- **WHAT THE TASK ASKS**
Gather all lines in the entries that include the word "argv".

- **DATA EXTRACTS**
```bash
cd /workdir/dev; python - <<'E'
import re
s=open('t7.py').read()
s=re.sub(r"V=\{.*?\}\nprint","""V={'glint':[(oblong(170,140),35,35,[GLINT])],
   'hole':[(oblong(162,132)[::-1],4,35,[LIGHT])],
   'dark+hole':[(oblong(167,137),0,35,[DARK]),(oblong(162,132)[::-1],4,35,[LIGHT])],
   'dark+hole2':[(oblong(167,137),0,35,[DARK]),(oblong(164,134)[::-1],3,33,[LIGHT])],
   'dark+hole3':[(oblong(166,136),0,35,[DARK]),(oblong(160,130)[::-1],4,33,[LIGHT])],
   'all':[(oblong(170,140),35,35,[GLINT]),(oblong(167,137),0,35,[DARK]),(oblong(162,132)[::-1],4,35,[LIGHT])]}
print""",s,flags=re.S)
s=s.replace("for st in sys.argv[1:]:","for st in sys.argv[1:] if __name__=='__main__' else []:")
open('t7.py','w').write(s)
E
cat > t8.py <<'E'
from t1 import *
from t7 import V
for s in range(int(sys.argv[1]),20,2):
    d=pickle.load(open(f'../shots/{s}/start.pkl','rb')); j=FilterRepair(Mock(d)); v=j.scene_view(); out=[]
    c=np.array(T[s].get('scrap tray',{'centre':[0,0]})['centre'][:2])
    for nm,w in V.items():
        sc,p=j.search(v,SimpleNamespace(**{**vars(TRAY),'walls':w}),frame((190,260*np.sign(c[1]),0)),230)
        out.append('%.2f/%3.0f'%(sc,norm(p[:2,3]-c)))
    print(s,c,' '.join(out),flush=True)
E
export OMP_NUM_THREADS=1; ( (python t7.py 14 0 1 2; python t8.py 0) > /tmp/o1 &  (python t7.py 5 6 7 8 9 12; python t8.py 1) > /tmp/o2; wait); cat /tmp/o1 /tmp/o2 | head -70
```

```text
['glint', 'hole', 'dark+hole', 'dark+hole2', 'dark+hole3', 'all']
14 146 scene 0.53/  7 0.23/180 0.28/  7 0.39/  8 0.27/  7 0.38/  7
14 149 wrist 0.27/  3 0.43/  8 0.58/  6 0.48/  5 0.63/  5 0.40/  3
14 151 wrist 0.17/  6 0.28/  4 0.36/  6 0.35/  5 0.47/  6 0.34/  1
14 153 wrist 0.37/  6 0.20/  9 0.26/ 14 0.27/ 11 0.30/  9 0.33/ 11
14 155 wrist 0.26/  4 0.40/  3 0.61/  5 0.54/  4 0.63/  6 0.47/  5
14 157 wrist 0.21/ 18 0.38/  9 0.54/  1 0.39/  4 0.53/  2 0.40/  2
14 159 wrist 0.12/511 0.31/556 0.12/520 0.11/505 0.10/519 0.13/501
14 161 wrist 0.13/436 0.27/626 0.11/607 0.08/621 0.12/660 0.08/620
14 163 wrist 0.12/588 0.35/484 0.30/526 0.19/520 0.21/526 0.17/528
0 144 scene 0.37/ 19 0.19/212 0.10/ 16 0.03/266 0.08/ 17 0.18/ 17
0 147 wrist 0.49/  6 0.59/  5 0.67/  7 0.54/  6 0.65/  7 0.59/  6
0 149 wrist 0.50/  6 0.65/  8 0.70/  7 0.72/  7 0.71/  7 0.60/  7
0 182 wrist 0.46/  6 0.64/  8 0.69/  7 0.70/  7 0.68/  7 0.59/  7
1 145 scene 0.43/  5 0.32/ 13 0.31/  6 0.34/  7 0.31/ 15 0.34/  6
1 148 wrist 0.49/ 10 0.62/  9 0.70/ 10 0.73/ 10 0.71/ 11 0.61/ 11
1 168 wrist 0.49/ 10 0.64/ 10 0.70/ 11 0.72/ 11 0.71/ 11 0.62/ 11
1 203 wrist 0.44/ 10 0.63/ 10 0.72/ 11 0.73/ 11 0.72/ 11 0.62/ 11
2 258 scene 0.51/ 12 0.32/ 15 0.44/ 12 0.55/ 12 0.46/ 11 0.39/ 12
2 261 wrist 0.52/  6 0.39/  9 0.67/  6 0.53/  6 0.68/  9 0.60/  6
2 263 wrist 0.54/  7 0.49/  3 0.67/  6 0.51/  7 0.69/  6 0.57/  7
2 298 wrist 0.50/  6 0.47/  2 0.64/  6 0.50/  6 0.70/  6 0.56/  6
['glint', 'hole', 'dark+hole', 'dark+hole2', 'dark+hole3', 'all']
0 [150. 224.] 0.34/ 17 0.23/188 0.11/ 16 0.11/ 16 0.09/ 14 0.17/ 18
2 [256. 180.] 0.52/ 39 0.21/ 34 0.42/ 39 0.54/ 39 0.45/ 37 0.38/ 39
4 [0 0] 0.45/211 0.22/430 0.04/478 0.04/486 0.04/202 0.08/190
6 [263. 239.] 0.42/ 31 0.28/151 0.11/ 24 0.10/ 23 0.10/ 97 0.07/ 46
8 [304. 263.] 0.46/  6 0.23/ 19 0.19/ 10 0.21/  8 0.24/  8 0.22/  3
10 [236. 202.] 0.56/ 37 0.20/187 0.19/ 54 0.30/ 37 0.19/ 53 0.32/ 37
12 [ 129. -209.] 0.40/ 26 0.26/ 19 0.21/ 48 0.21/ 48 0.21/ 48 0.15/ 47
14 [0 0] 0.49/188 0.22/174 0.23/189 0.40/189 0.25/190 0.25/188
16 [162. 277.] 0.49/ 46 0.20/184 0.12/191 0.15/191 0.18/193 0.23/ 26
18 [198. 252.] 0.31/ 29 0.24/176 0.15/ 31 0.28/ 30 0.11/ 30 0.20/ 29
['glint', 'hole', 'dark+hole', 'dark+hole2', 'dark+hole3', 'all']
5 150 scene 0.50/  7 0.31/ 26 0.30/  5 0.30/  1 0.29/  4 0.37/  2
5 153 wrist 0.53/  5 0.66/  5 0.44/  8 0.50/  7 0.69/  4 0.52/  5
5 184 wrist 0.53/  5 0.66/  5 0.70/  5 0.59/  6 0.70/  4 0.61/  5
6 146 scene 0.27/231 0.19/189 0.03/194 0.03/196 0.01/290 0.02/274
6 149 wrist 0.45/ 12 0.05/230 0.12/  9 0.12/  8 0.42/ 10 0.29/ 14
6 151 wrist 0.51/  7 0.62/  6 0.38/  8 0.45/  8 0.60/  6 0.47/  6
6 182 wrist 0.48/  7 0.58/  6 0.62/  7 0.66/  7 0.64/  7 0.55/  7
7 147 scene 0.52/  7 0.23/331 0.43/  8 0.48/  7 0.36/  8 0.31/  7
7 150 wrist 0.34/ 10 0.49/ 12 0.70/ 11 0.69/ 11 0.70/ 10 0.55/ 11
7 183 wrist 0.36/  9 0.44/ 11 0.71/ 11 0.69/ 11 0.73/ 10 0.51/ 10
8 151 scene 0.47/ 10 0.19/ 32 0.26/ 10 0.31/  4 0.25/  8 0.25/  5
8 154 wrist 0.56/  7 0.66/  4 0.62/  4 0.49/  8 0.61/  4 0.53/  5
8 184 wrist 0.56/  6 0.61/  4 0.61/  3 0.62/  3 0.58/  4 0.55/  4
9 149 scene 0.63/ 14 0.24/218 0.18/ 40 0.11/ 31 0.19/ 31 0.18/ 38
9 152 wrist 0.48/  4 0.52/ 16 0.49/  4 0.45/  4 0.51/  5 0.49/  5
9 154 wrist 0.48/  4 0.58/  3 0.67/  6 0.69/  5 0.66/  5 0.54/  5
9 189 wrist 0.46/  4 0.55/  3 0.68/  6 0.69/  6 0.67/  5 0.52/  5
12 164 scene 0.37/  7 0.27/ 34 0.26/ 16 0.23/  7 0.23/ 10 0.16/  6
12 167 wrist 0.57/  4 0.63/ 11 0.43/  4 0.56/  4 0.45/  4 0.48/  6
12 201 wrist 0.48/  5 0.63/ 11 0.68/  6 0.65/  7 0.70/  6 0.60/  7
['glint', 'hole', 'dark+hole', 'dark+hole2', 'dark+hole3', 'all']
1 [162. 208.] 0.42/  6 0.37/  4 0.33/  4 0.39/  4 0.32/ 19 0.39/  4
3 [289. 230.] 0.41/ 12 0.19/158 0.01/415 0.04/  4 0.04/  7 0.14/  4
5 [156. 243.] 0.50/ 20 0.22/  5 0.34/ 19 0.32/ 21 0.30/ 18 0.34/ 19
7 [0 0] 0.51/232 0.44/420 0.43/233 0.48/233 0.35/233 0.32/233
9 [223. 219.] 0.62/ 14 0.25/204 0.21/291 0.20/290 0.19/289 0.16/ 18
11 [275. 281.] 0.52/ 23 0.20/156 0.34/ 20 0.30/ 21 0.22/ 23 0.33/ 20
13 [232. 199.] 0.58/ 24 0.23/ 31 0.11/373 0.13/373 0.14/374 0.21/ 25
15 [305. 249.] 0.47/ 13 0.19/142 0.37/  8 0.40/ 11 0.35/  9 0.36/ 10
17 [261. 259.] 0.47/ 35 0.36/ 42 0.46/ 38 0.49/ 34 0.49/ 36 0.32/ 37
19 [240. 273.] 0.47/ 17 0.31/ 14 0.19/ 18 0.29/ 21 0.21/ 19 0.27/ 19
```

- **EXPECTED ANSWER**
s=s.replace("for st in sys.argv[1:]:","for st in sys.argv[1:] if __name__=='__main__' else []:")
for s in range(int(sys.argv[1]),20,2):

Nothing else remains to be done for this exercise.